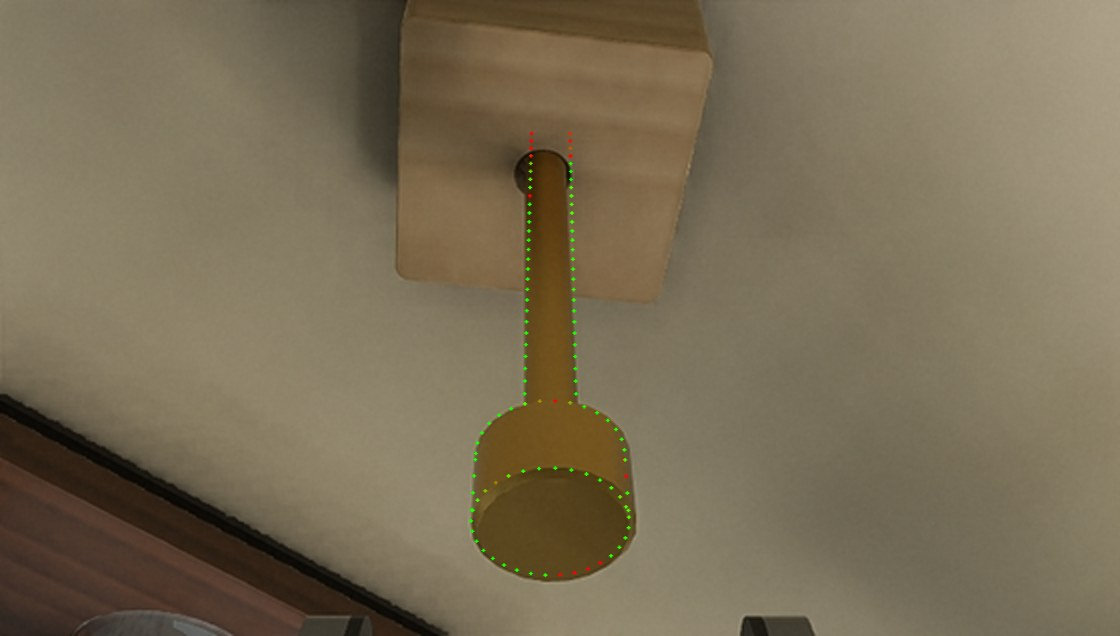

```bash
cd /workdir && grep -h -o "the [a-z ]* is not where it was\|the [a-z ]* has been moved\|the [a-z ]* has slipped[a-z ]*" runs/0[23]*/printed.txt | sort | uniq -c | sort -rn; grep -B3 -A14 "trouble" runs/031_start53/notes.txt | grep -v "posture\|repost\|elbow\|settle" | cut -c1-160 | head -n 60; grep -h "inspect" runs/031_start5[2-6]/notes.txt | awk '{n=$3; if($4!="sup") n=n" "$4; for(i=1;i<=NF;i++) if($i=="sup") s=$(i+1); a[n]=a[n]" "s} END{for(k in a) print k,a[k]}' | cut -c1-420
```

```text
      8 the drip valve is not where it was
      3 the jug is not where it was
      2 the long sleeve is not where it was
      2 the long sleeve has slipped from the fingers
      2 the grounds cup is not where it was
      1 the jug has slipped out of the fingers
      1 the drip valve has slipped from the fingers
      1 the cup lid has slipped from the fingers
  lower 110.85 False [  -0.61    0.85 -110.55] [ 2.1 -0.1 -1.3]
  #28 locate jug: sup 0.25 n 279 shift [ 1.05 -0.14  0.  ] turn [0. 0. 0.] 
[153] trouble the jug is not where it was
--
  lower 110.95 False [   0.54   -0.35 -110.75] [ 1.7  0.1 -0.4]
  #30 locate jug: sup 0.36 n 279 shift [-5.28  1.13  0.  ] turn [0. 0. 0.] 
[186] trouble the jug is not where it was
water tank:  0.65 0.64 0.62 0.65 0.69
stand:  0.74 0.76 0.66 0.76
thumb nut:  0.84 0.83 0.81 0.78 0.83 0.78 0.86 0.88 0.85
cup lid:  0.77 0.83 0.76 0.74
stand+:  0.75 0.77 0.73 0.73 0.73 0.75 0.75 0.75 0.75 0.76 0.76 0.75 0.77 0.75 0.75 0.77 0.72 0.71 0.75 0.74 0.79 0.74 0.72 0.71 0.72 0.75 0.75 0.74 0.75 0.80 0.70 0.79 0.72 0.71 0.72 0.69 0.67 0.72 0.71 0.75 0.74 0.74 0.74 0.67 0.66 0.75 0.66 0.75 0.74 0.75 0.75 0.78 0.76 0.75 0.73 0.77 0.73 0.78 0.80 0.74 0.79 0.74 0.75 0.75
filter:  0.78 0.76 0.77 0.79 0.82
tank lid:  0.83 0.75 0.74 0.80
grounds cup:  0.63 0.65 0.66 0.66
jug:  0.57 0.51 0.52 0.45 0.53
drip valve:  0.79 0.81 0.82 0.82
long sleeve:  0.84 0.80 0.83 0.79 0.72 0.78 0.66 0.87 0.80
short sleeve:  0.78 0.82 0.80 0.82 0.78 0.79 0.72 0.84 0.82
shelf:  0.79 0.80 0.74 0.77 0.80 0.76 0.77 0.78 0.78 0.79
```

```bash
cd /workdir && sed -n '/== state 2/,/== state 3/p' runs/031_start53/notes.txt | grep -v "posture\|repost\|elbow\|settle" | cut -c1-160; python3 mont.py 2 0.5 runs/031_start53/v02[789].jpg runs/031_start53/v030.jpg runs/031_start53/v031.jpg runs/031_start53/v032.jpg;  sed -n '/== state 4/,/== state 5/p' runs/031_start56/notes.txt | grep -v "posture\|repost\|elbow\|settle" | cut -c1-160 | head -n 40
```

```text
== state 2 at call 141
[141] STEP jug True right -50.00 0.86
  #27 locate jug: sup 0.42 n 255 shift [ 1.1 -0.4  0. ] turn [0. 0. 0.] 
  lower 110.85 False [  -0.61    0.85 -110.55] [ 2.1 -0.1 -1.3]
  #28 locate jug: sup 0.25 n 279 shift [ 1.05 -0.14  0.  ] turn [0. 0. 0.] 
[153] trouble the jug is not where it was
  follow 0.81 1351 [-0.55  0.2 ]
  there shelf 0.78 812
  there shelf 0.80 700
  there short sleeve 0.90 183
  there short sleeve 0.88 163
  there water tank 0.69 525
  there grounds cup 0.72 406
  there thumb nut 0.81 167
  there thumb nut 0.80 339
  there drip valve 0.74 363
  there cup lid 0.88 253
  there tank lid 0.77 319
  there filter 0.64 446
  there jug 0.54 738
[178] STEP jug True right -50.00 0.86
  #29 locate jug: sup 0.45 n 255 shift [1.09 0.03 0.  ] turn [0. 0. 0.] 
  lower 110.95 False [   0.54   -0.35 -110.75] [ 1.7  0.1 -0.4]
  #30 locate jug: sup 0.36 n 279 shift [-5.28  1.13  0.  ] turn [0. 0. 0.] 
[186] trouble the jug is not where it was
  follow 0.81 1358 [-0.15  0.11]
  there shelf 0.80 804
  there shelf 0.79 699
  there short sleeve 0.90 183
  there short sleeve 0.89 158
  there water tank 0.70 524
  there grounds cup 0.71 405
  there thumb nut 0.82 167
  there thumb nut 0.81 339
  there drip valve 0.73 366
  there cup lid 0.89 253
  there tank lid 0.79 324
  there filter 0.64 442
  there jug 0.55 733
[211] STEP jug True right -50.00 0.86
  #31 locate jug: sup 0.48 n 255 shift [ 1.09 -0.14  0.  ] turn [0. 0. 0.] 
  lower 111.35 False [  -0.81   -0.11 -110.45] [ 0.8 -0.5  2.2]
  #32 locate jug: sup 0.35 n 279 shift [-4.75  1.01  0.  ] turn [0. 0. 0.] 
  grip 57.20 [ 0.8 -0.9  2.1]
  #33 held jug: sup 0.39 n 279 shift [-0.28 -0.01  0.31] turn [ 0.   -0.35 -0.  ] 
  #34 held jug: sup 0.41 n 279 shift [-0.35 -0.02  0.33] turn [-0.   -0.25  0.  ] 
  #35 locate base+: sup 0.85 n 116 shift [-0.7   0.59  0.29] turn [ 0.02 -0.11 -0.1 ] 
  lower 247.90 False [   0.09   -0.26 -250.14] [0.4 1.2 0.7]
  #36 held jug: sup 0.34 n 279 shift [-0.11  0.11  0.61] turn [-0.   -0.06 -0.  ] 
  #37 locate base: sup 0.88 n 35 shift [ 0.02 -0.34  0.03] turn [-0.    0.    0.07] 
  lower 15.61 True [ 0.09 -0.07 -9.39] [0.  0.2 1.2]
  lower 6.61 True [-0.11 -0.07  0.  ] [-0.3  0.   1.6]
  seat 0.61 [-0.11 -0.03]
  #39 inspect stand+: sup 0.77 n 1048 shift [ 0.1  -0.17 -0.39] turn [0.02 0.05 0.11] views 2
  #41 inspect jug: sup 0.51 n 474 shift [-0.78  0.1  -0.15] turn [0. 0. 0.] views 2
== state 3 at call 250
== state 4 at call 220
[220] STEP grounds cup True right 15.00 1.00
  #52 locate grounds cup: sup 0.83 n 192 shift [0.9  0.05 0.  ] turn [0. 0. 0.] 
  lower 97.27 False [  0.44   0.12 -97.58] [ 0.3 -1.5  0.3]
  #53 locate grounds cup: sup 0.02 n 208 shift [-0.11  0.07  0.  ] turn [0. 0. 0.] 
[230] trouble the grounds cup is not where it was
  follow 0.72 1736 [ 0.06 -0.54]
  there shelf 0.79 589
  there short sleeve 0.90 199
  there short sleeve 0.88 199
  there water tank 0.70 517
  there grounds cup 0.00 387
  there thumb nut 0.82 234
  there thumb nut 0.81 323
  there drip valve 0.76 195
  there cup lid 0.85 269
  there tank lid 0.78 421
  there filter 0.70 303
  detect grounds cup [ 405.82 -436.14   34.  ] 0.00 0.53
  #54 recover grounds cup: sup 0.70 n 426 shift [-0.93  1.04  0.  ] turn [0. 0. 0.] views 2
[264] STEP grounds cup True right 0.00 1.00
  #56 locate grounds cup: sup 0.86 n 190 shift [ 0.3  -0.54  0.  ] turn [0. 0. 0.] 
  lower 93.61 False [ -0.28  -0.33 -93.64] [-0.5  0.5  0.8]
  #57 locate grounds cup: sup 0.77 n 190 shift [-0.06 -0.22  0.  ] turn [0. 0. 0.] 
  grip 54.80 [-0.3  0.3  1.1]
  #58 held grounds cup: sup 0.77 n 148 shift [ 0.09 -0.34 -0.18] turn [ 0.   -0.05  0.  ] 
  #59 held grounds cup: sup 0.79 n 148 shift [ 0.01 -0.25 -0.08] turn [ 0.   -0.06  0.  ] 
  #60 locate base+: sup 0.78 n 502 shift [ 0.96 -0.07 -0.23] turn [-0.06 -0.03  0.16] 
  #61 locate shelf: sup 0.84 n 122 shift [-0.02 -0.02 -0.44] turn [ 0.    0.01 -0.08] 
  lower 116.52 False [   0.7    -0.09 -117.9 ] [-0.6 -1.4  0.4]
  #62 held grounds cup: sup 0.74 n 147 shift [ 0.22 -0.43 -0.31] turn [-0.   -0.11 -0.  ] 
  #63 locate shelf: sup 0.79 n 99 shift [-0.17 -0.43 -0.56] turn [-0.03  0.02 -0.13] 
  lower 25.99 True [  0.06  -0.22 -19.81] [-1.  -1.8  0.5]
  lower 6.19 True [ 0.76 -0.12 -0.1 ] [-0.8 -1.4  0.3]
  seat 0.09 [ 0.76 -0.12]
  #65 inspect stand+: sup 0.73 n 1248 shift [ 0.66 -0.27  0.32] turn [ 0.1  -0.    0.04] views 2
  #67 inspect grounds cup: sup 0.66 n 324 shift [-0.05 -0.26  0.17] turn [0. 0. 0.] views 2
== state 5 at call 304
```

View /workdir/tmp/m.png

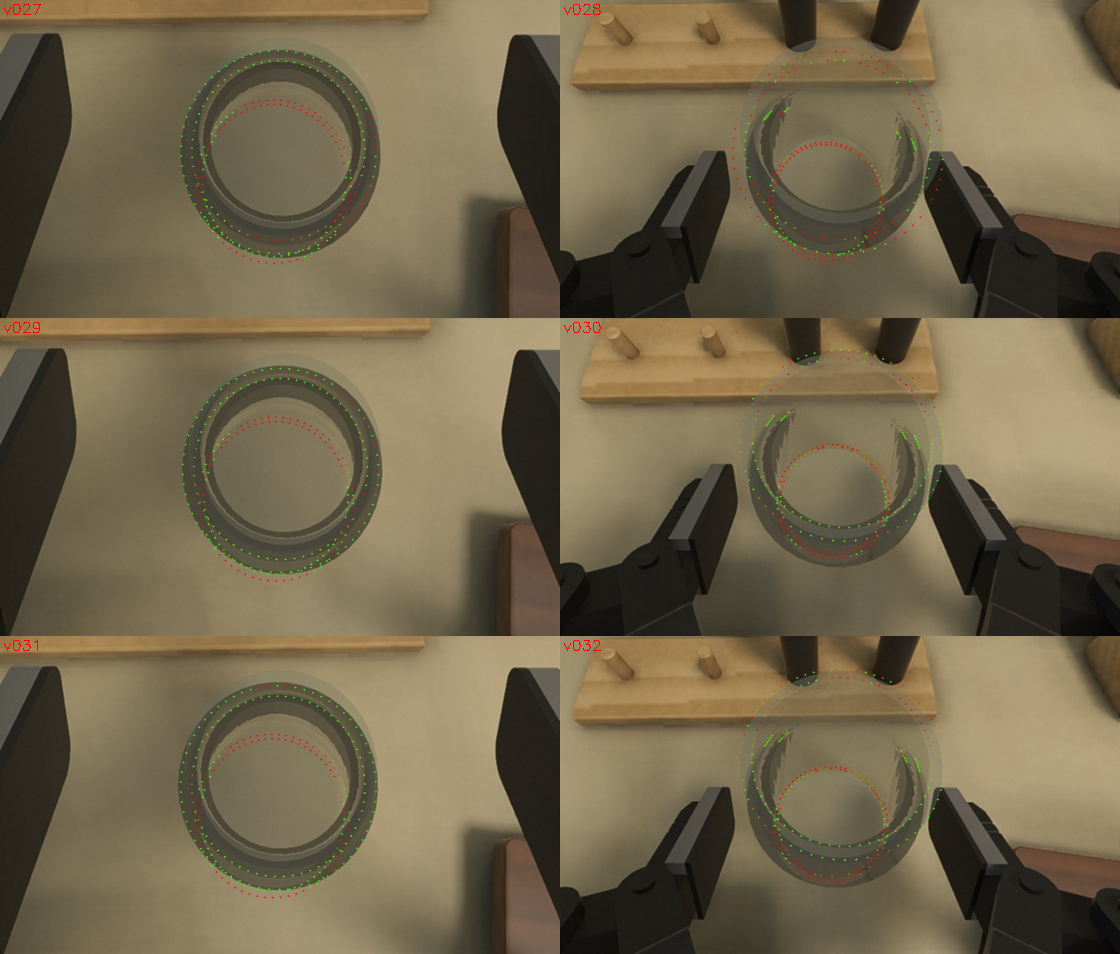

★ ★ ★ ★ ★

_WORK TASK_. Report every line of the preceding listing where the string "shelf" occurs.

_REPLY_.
shelf:  0.79 0.80 0.74 0.77 0.80 0.76 0.77 0.78 0.78 0.79
  there shelf 0.78 812
  there shelf 0.80 700
  there shelf 0.80 804
  there shelf 0.79 699
  there shelf 0.79 589
  #61 locate shelf: sup 0.84 n 122 shift [-0.02 -0.02 -0.44] turn [ 0.    0.01 -0.08] 
  #63 locate shelf: sup 0.79 n 99 shift [-0.17 -0.43 -0.56] turn [-0.03  0.02 -0.13] 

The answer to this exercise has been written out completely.